Most Holy Trinity

Seventeenth Sunday in Ordinary Time –Year A– Become disciples of divine wisdom.

The first book of the Kings presents us with God’s self-disclosure to Solomon who recently succeeded his father David as king of Israel. He was an inexperienced young man when God appeared to him in a dream to ask whatever favor he wanted. He did not ask for wealth or fame. He did not ask for long life or the life of his enemies. In his prayer he acknowledges God’s great goodness to his father David. He speaks honorably of his father’s piety who had walked before God in uprightness of heart, drawing a veil over his faults. He speaks more honorably of God’s goodness to his father, the mercy God had shown to him while he lived, in making him to be sincerely religious and then recompensing his sincerity and the great kindness he had kept for him, to be bestowed on the family when he was gone, in giving him a son to sit on his throne. He acknowledges his insufficiency for the discharge of that great trust to which he is called, and goes ahead to ask for wisdom to rule well as God’s servant. God was well pleased with Solomon’s prayer and gave him not only what he prayed for but also every other thing including riches and fame.

St. Paul tells us that Jesus Christ is the Wisdom and Power of God. In the search of Wisdom, God first searches for humans and presents Himself. God’s initial offer of himself creates in the person the desire for God. This is what happens to us that in the search of wisdom or God himself, we detach ourselves from everything which is ungodly and search for him who is the ultimate, with all the means and resources that God has given to us. Jesus speaks about this process when he tells us to seek first the Kingdom of God and all its righteousness and all other things will be added unto us. He also tells us to lay for ourselves treasures in heaven, where our treasure is, there our heart will be.

Jesus presents this knowledge to us in our gospel reading through the parable of the hidden treasure and the pearl of great price. This parable proclaims the grace of God and the security that Christ’s disciples possess even in the midst of a fallen hostile world. By this parable, Jesus wants us to know that the kingdom is an inner treasure. It is something of great value which the individual can seek, find and hide again.
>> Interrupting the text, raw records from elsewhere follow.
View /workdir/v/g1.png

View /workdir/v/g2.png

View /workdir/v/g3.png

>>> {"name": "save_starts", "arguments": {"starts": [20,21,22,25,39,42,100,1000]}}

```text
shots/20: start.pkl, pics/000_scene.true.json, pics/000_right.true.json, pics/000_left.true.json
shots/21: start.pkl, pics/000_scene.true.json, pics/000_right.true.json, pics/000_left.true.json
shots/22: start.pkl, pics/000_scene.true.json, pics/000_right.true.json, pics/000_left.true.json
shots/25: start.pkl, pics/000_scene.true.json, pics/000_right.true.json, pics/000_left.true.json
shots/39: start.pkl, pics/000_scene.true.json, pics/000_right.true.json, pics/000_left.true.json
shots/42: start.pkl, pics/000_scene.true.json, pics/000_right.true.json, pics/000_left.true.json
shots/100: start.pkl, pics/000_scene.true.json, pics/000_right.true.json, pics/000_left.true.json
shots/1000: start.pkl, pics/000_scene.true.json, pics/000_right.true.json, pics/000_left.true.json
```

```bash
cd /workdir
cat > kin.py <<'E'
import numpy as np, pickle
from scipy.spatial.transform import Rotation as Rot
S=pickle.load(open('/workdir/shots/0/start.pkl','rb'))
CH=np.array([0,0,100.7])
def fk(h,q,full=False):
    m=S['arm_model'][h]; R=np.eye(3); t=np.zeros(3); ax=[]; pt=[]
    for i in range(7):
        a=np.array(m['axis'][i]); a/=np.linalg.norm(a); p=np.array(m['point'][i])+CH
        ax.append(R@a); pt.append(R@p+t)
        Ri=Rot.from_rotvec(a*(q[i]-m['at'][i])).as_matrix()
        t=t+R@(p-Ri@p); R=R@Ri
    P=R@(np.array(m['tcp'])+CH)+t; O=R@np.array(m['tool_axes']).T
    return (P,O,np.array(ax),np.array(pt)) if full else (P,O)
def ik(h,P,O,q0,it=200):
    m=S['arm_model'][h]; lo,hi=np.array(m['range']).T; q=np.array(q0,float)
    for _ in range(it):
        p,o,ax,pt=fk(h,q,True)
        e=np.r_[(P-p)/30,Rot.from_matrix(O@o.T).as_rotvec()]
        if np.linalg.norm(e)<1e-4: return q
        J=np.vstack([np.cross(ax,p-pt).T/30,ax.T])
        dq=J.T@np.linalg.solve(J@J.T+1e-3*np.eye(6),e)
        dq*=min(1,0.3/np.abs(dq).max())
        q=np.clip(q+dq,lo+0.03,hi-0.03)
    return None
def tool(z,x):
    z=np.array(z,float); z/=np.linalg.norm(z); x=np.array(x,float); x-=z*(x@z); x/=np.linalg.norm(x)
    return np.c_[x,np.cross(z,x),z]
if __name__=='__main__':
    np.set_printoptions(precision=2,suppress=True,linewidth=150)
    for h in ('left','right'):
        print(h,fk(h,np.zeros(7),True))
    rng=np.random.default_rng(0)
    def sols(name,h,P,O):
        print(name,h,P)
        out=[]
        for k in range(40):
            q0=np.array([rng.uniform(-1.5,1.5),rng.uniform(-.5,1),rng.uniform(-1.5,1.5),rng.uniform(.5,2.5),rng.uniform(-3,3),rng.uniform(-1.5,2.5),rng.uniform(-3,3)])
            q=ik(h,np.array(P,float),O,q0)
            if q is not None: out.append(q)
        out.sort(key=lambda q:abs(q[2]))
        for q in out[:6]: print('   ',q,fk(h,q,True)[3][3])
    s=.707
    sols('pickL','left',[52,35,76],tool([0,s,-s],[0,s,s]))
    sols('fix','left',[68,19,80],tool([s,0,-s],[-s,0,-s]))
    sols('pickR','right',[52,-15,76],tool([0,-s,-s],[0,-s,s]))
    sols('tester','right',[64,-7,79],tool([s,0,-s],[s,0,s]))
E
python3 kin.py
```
There is always a cost to finding it and possessing it. We must give up something in order to have it, The parable of the dragnet stresses the reality of the present life in relation with the search of wisdom. In the search of wisdom, faced with so many options, we should choose only the things that will lead us to the acquisition of wisdom or union with God. It also reminds us about the reality of the future final judgement as an answer to a present problem. We should live the life of wisdom by avoiding the things that will contaminate us in the present time.

 

Acquisition of wisdom or union with God is the goal of all discipleship. In our second reading today, St. Paul speaks about this goal of discipleship as love of God. He refers to the true disciples as those whom God works for their good. They are those who live in imitation of Jesus Christ,  the Son of God, who is the firstborn among many. It is in Jesus Christ that we shall acquire the wisdom and power of God, which he is. Let us always work for the love of God by choosing him and his ways always as his perfect disciples. God reveals his call of us according to his purpose, by enabling us to conform into the image of his Son, Jesus Christ. Like Solomon, let us pray that wisdom might be given to us to live in us always. May God make us perfect disciples of his Son, Jesus Christ and endow us with the gift of his wisdom, now and forever. Amen.